Stat650/403

Completely Randomized Design

Model-based methods

 
Some main points:

• If the response variables in the population are independent, normally distributed random variables equal variances and means depending on treatment level, then the pooled t-statistic has exactly a t distribution with n1 + n2 - 2 degrees of freedom. 
  
• If the above assumptions hold but the variances (and sample sizes) are unequal, then the above statistic no longer has a t distribution, but the alternate (Welch) t statistic has approximately a t distribution, with a formula for approximate degrees of freedom.
• If the data are not normally distributed, an approximate t distribution for the t statistic still applies from the central limit theorem. 
  
• The independence assumption is very important. 
  
• The completely randomized design ensures that the assumptions for the t-test are at least approximately met. 
  

Learning objectives:

1. Know how to apply a two-sample t test for treatment effect for a completely randomized design with two treatments.
2. Know how to obtain t-statistic based confidence intervals. 
   
3. Understand the assumptions under which the t test and confidence interval procedures work exactly or approximately.
4. Have a working knowledge of when to use one version or the other of the two-sample t test. 
   
5. Understand how the completely randomized design helps to make the t tests and confidence interval procedures work correctly. 
   
6. Understand the conceptual difference between assuming a model for the population  values, as opposed to basing the analysis solely on the assignment probabilities of the experimental design used. 
   

Two-sample t Test and Confidence Interval

It is common in the analysis of experiments to assume the following statistical model for the response variables.

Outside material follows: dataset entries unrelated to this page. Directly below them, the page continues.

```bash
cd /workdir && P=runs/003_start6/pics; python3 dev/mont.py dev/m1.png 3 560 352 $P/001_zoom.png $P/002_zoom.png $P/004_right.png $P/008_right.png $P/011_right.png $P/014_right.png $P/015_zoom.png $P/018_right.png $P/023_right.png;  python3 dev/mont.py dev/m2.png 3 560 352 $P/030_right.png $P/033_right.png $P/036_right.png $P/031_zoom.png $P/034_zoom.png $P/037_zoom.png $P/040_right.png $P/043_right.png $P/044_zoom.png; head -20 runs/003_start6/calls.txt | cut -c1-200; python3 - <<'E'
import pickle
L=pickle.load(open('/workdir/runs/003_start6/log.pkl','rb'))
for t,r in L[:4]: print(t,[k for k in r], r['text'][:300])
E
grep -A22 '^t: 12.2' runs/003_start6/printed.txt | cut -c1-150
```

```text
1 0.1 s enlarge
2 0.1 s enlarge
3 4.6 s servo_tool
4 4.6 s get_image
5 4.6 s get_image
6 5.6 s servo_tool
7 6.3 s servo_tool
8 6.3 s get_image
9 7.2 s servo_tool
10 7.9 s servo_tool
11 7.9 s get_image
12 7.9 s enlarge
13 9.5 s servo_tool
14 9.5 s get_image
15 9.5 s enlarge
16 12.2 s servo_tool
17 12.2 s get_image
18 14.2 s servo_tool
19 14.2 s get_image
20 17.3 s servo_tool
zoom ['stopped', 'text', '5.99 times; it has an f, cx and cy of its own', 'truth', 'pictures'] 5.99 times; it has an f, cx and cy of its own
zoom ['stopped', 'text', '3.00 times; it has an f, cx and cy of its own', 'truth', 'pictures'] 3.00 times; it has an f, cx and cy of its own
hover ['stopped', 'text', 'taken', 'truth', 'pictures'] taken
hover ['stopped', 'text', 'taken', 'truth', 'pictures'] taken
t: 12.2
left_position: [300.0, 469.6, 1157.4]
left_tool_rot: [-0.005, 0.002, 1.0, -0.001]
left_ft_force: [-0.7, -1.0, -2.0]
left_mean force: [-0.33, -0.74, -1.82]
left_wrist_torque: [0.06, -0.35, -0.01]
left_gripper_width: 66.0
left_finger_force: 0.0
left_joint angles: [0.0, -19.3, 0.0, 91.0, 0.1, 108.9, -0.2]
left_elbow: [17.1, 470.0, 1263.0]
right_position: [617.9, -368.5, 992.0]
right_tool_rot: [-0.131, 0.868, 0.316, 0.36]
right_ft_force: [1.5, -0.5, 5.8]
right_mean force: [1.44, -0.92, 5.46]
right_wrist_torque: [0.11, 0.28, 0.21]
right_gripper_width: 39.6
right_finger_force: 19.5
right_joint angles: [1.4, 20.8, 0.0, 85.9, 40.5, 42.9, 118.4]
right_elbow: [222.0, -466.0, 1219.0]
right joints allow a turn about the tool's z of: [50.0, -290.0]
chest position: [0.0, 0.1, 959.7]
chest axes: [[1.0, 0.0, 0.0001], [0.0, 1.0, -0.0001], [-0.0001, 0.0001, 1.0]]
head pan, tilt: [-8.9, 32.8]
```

For the $j$th unit receiving the $i$th treatment, $y_{ij}$ is a random variable having a normal distribution. The mean of $y_{ij}$ is $\mu_i$, so that the expected value of the response might depend on the treatment but does not depend on the specific unit in this model. The variance of $y_{ij}$ is assumed to be some constant $\sigma^2$, so that the variance is the same for each treatment group. The standard deviation of $y_{ij}$ is then $\sigma$. Further, the responses $y_{ij}$ are assumed to be independent, so that the response of one unit does not depend on the response of another unit, either in the same group or in a different group.

Let $\bar y_i$ denote the sample variance for the responses of the units assigned to treatment $i$, and let $s^2_i$ denote the sample variance for the same group. With the assumption of equal variances, the common variance $\sigma^2$ can be estimated unbiasedly with the pooled sample variance

$$s^2_p = \frac{(n_1 -1)s^2_1 + (n_2-1)s^2_2}{n_1+n_2-2}$$

Under these assumptions the quantity

$$t = \frac{(\bar y_1 - \bar y_2)-(\mu_1-\mu_2)}{s_p \sqrt{1/n_1 +1/n_2}}$$

has a $t$ distribution with $n_1+n_2-2$ degrees of freedom. This then serves as the reference distribution for testing a hypothesis about any specified mean treatment effect $\mu_1-\mu_2$ and for constructing a confidence interval for mean treatment effect.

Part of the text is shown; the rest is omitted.